The goal of the federally-funded NHIN is to make patient health information available electronically whenever a patient needs health care. This should help doctors provide better care and avoid ordering duplicate services and lab tests.
But the NHIN should also be used to identify and verify effective treatments, concludes a report based on a meeting of FasterCures, the Agency for Healthcare Research and Quality, and the National Institute of Healths National Center for Research Resources.

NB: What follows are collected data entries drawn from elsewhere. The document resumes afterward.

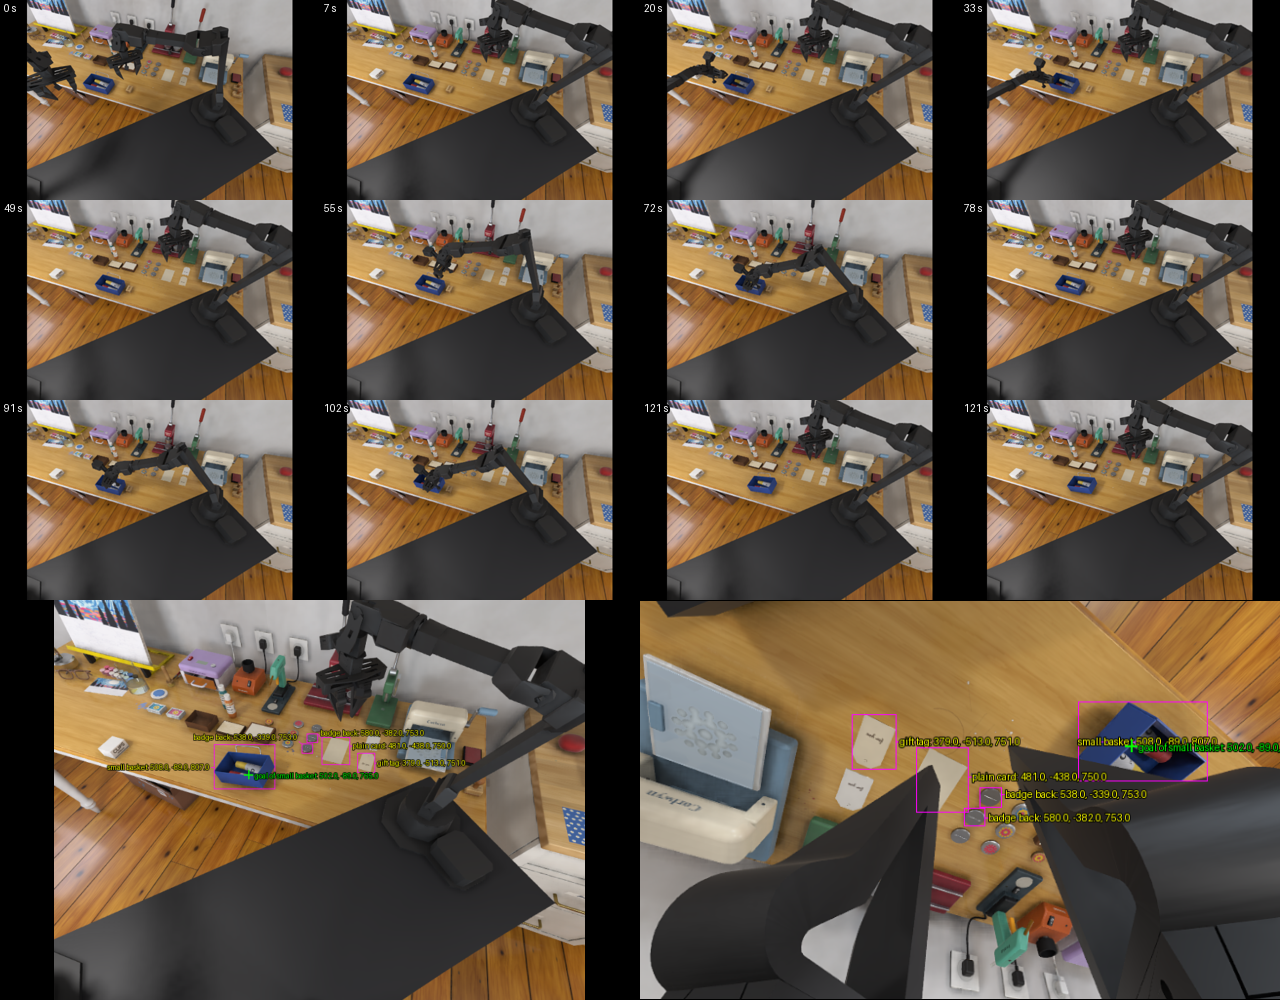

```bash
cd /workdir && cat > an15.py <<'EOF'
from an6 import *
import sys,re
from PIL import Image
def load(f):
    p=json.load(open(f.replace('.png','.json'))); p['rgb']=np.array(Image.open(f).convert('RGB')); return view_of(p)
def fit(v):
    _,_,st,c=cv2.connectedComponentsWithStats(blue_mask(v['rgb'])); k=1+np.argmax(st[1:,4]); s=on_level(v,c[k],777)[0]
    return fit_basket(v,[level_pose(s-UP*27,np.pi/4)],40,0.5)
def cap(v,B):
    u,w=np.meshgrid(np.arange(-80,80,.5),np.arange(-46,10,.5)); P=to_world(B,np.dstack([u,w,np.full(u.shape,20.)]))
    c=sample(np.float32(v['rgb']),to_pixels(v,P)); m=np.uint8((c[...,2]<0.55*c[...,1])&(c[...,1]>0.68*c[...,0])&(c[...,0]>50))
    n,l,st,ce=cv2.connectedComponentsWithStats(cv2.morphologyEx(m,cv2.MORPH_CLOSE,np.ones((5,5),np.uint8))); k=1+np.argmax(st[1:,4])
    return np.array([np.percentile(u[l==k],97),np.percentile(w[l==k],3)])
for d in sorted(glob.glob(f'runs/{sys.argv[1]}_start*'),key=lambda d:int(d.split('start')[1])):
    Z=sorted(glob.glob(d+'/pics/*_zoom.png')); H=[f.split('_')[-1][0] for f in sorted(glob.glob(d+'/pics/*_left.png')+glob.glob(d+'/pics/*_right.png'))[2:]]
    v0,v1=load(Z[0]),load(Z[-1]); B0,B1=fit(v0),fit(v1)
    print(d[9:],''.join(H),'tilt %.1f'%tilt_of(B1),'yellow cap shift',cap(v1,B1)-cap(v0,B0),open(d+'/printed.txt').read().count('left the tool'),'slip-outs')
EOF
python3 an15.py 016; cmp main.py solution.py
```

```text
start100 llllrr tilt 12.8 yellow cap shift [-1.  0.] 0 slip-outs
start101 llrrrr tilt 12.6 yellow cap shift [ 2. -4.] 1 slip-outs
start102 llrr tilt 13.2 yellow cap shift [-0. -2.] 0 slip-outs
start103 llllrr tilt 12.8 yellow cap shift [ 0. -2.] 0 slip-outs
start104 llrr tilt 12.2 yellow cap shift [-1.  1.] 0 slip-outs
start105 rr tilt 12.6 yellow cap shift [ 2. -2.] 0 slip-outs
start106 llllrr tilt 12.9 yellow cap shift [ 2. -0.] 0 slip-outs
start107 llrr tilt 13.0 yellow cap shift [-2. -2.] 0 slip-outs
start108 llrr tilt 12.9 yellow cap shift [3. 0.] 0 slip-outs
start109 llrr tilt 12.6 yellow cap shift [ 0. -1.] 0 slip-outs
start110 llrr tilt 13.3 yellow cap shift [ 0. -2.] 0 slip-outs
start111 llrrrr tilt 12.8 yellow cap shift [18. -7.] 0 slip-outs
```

"EHRs [electronic health records] could speed the discovery of new therapies if researchers had access to the data contained in them," the report said. "However, there have been few opportunities to engage in discussion about ensuring that clinical research is an integral part of an NHIN architecture."
Carolyn Clancy, director of the AHRQ, warned of tensions between protecting patients privacy and contributing their data for research. Nonetheless, the report describes ways to include a research component into the NHIN.
In particular, the NHIN could be used to monitor the effects of approved drugs. Though drug companies are supposed to conduct post-marketing surveillance (also called Phase IV trials) once their drugs enter the market, such monitoring is difficult and often inadequate.
However, if the NHIN was designed for such a function, both pharmaceutical companies and patient safety would benefit because problems associated with patients taking new medication could be recorded more-or-less automatically, the report said.
Drug companies currently spend as much as $1 billion a year for such monitoring, according to the report. The NHIN could decrease this spending and also provide more complete data about a drugs risks and benefits.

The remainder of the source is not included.